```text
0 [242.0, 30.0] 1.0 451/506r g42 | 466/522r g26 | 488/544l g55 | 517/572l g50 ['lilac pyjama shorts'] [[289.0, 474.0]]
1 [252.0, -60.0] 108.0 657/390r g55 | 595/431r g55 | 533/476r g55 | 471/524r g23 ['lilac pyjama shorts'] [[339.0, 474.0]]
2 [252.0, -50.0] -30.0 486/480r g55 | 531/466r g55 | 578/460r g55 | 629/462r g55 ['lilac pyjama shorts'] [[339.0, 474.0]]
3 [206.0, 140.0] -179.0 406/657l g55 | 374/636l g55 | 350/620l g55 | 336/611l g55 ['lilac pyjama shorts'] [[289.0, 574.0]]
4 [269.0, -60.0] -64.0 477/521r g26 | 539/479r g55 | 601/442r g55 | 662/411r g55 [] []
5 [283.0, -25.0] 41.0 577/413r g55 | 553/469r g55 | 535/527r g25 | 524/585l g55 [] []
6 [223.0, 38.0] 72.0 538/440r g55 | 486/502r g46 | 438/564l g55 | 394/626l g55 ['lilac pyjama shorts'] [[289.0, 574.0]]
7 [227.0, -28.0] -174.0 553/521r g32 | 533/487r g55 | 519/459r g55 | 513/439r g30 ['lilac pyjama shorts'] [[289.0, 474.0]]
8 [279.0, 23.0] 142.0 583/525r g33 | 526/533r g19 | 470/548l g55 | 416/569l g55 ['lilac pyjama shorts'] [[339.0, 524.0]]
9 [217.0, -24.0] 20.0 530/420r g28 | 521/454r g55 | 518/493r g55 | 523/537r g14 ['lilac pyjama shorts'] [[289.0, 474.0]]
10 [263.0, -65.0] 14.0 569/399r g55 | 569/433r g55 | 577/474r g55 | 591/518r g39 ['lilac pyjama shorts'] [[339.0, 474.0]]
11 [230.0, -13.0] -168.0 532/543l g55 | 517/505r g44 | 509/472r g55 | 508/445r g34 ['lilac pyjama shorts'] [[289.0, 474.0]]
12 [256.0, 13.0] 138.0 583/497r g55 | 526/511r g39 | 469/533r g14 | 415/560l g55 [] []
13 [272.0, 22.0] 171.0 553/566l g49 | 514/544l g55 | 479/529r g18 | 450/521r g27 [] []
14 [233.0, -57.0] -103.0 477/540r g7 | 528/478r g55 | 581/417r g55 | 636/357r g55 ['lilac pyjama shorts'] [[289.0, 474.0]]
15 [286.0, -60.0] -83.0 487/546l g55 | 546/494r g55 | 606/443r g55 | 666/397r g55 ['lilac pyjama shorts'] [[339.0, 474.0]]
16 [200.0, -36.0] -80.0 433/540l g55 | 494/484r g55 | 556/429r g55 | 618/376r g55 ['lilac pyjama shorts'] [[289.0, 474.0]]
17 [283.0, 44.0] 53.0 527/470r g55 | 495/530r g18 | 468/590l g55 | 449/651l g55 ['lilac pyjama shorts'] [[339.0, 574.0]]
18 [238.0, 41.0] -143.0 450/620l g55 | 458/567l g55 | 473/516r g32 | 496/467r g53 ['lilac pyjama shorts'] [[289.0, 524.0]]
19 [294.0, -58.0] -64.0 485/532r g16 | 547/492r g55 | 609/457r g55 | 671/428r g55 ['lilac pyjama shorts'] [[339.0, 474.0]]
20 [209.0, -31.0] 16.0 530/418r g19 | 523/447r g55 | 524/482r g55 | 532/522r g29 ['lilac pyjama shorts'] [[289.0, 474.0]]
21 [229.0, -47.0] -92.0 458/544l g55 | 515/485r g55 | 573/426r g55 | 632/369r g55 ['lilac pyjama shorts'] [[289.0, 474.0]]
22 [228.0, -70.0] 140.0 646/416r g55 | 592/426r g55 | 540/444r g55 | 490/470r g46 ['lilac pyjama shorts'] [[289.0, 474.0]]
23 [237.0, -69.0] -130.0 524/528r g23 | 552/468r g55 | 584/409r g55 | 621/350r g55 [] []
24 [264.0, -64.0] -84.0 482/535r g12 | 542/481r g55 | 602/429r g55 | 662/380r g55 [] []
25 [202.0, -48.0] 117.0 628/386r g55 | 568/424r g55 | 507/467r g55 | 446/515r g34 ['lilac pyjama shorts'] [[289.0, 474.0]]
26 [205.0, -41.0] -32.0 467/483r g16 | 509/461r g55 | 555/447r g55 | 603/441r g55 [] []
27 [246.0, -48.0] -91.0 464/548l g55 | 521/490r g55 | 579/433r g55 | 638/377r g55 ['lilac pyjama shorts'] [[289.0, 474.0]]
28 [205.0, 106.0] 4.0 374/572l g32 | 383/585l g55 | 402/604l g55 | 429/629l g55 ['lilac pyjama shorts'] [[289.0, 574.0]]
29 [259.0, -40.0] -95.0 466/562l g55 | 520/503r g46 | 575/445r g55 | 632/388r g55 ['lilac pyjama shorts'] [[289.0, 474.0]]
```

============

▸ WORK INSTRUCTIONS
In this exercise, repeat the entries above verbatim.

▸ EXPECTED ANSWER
```text
0 [242.0, 30.0] 1.0 451/506r g42 | 466/522r g26 | 488/544l g55 | 517/572l g50 ['lilac pyjama shorts'] [[289.0, 474.0]]
1 [252.0, -60.0] 108.0 657/390r g55 | 595/431r g55 | 533/476r g55 | 471/524r g23 ['lilac pyjama shorts'] [[339.0, 474.0]]
2 [252.0, -50.0] -30.0 486/480r g55 | 531/466r g55 | 578/460r g55 | 629/462r g55 ['lilac pyjama shorts'] [[339.0, 474.0]]
3 [206.0, 140.0] -179.0 406/657l g55 | 374/636l g55 | 350/620l g55 | 336/611l g55 ['lilac pyjama shorts'] [[289.0, 574.0]]
4 [269.0, -60.0] -64.0 477/521r g26 | 539/479r g55 | 601/442r g55 | 662/411r g55 [] []
5 [283.0, -25.0] 41.0 577/413r g55 | 553/469r g55 | 535/527r g25 | 524/585l g55 [] []
6 [223.0, 38.0] 72.0 538/440r g55 | 486/502r g46 | 438/564l g55 | 394/626l g55 ['lilac pyjama shorts'] [[289.0, 574.0]]
7 [227.0, -28.0] -174.0 553/521r g32 | 533/487r g55 | 519/459r g55 | 513/439r g30 ['lilac pyjama shorts'] [[289.0, 474.0]]
8 [279.0, 23.0] 142.0 583/525r g33 | 526/533r g19 | 470/548l g55 | 416/569l g55 ['lilac pyjama shorts'] [[339.0, 524.0]]
9 [217.0, -24.0] 20.0 530/420r g28 | 521/454r g55 | 518/493r g55 | 523/537r g14 ['lilac pyjama shorts'] [[289.0, 474.0]]
10 [263.0, -65.0] 14.0 569/399r g55 | 569/433r g55 | 577/474r g55 | 591/518r g39 ['lilac pyjama shorts'] [[339.0, 474.0]]
11 [230.0, -13.0] -168.0 532/543l g55 | 517/505r g44 | 509/472r g55 | 508/445r g34 ['lilac pyjama shorts'] [[289.0, 474.0]]
12 [256.0, 13.0] 138.0 583/497r g55 | 526/511r g39 | 469/533r g14 | 415/560l g55 [] []
13 [272.0, 22.0] 171.0 553/566l g49 | 514/544l g55 | 479/529r g18 | 450/521r g27 [] []
14 [233.0, -57.0] -103.0 477/540r g7 | 528/478r g55 | 581/417r g55 | 636/357r g55 ['lilac pyjama shorts'] [[289.0, 474.0]]
15 [286.0, -60.0] -83.0 487/546l g55 | 546/494r g55 | 606/443r g55 | 666/397r g55 ['lilac pyjama shorts'] [[339.0, 474.0]]
16 [200.0, -36.0] -80.0 433/540l g55 | 494/484r g55 | 556/429r g55 | 618/376r g55 ['lilac pyjama shorts'] [[289.0, 474.0]]
17 [283.0, 44.0] 53.0 527/470r g55 | 495/530r g18 | 468/590l g55 | 449/651l g55 ['lilac pyjama shorts'] [[339.0, 574.0]]
18 [238.0, 41.0] -143.0 450/620l g55 | 458/567l g55 | 473/516r g32 | 496/467r g53 ['lilac pyjama shorts'] [[289.0, 524.0]]
19 [294.0, -58.0] -64.0 485/532r g16 | 547/492r g55 | 609/457r g55 | 671/428r g55 ['lilac pyjama shorts'] [[339.0, 474.0]]
20 [209.0, -31.0] 16.0 530/418r g19 | 523/447r g55 | 524/482r g55 | 532/522r g29 ['lilac pyjama shorts'] [[289.0, 474.0]]
21 [229.0, -47.0] -92.0 458/544l g55 | 515/485r g55 | 573/426r g55 | 632/369r g55 ['lilac pyjama shorts'] [[289.0, 474.0]]
22 [228.0, -70.0] 140.0 646/416r g55 | 592/426r g55 | 540/444r g55 | 490/470r g46 ['lilac pyjama shorts'] [[289.0, 474.0]]
23 [237.0, -69.0] -130.0 524/528r g23 | 552/468r g55 | 584/409r g55 | 621/350r g55 [] []
24 [264.0, -64.0] -84.0 482/535r g12 | 542/481r g55 | 602/429r g55 | 662/380r g55 [] []
25 [202.0, -48.0] 117.0 628/386r g55 | 568/424r g55 | 507/467r g55 | 446/515r g34 ['lilac pyjama shorts'] [[289.0, 474.0]]
26 [205.0, -41.0] -32.0 467/483r g16 | 509/461r g55 | 555/447r g55 | 603/441r g55 [] []
27 [246.0, -48.0] -91.0 464/548l g55 | 521/490r g55 | 579/433r g55 | 638/377r g55 ['lilac pyjama shorts'] [[289.0, 474.0]]
28 [205.0, 106.0] 4.0 374/572l g32 | 383/585l g55 | 402/604l g55 | 429/629l g55 ['lilac pyjama shorts'] [[289.0, 574.0]]
29 [259.0, -40.0] -95.0 466/562l g55 | 520/503r g46 | 575/445r g55 | 632/388r g55 ['lilac pyjama shorts'] [[289.0, 474.0]]
```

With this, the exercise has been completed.